Eco-bridges for the movement of tigers

Vegetation will camouflage fragmentation of forests along the Pranahita barrage

Published - July 17, 2017 10:24 pm IST - ADILABAD

Marking boundaries: A tiger urinating to mark its territory in the Dewada buffer area of Tadoba-Andhari Tiger Reserve in Maharashtra.

Marking boundaries: A tiger urinating to mark its territory in the Dewada buffer area of Tadoba-Andhari Tiger Reserve in Maharashtra.

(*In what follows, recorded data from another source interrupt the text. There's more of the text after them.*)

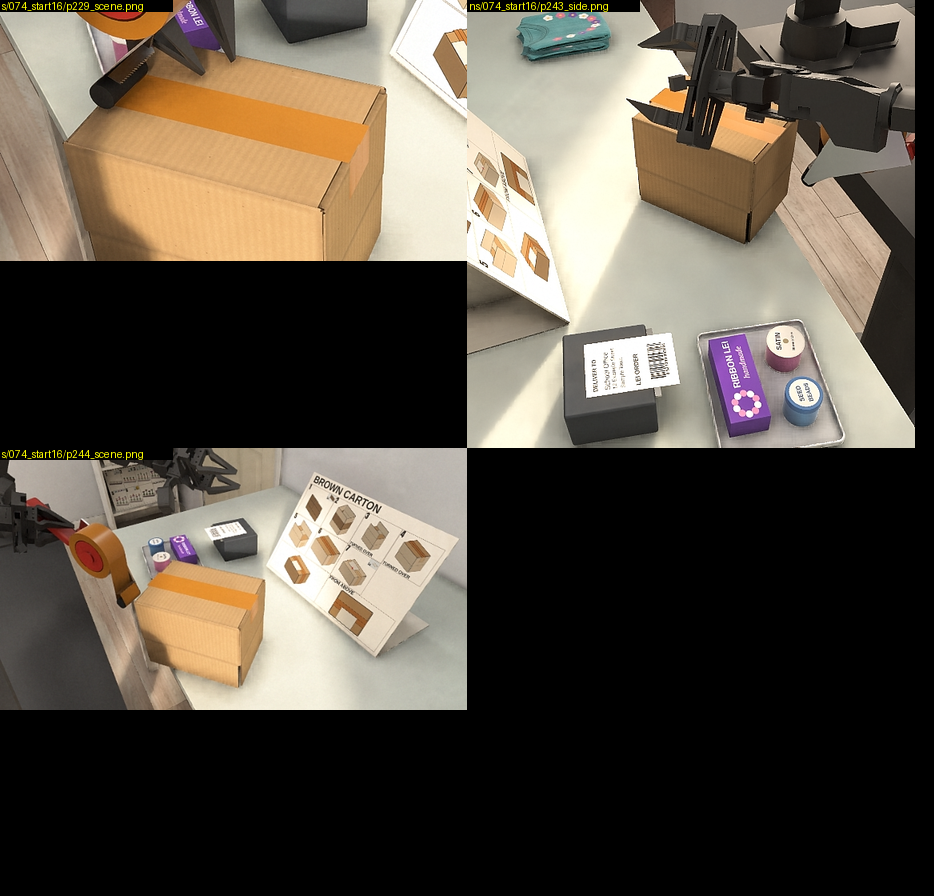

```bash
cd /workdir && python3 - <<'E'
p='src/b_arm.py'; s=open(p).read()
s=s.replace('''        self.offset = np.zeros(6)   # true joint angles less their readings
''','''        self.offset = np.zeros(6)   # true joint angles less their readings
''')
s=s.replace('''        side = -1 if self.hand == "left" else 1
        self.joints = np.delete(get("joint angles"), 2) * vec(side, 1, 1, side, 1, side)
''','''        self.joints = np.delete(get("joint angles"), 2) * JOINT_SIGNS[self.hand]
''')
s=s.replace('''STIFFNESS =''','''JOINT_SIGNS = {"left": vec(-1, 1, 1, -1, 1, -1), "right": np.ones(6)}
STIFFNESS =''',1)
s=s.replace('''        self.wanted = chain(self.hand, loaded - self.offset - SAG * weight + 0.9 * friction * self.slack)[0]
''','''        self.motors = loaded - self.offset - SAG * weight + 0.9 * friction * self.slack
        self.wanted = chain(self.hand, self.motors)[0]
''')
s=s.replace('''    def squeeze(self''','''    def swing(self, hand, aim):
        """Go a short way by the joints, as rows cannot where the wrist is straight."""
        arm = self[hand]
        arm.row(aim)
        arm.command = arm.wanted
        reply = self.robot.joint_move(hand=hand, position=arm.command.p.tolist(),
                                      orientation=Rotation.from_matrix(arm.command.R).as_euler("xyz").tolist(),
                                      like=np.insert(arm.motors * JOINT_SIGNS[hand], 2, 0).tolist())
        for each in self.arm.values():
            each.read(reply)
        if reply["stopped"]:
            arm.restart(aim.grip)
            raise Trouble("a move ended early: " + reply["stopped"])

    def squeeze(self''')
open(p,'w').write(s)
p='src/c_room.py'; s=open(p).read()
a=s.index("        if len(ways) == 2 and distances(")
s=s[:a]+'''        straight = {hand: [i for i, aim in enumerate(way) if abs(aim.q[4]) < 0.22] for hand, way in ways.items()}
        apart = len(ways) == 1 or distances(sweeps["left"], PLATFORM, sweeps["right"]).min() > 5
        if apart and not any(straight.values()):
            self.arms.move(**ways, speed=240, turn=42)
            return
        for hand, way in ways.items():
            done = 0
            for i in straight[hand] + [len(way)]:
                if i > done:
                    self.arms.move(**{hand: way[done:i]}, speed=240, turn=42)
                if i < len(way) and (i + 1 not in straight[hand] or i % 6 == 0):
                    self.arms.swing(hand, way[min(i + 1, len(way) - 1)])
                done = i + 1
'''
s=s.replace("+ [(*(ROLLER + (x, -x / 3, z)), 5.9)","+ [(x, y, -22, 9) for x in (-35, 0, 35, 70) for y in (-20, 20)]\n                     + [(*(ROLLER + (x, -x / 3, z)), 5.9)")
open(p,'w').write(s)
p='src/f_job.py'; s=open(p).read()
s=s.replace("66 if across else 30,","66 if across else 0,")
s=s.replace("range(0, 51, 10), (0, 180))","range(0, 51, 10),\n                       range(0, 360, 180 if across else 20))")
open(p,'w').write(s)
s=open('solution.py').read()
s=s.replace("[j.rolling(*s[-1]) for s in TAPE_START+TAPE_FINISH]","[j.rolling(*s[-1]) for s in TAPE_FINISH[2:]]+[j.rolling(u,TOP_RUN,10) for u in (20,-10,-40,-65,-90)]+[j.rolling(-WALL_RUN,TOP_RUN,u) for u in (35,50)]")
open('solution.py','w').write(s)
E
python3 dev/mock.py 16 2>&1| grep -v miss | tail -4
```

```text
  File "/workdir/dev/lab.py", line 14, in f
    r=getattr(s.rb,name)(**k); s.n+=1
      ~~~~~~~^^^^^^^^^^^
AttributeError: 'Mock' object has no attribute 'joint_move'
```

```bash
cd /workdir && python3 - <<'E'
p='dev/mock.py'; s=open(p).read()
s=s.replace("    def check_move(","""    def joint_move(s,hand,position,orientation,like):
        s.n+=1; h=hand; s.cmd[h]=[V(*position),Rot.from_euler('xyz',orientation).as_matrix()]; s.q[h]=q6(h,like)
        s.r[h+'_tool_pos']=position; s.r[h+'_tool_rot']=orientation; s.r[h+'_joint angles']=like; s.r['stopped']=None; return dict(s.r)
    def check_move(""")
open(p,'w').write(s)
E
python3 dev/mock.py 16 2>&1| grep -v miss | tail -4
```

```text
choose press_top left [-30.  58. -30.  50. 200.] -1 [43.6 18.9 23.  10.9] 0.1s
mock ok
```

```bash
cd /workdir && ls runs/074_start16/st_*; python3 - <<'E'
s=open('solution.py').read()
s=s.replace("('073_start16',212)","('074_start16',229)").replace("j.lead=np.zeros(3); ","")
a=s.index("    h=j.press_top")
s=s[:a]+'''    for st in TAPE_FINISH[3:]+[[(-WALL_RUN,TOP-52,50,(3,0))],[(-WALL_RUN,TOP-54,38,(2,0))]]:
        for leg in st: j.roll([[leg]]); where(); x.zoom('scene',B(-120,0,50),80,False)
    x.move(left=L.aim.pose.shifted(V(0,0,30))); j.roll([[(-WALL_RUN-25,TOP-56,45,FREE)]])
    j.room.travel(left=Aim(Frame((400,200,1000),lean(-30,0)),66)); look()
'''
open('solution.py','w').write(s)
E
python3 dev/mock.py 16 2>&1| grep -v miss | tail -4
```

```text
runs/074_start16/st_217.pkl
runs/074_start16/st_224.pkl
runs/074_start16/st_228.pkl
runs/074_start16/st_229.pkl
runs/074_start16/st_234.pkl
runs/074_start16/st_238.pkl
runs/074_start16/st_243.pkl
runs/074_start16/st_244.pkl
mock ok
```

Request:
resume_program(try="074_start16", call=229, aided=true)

In a first of its kind, Telangana State will have eco-friendly bridges over a canal cutting across the tiger corridor linking the Tadoba-Andhari Tiger Reserve (TATR) in the Chandrapur district of Maharashtra with the forests in Telangana's Kumram Bheem Asifabad district. The intervention requires the laying of fertile soil to grow grass and plants over the structure, so that fragmentation of the reserve forest is camouflaged.

The ‘eco-bridges’ will be constructed at key spots along the 72 km-long, and at some places over a kilometre wide, right flank canal of the Pranahita barrage in the Bejjur and Dahegaon mandals, according to Chief Engineer (Projects) K. Bhagwanth Rao.

One of the locations tentatively earmarked for the eco-bridge is a spot close to Sulgupalli in the Bejjur forest range. Here, the canal is over a kilometre wide and the need to facilitate the movement of wild animals is quite necessary.

The concept emerged after visits by experts from the Wildlife Board of India and the Wildlife Institute of India. They were concerned about the large-scale destruction of pristine forest along the corridor, which would result in cutting off tiger movement between TATR and Bejjur.

The Telangana Irrigation Department has given its consent for the construction of the eco-bridges. Recommendations on the size and locations of the bridges are awaited from the National Board of Wildlife, Mr. Rao said.

In recent years, big cats from the TATR have ambled into the mixed and bamboo forests of the Bejjur range via the Sirpur forests. The TATR and its buffer area, which are contiguous with the Sirpur forests, boast of a speedily multiplying tiger population, the cause of the frequent migration of tigers into Sirpur and Bejjur.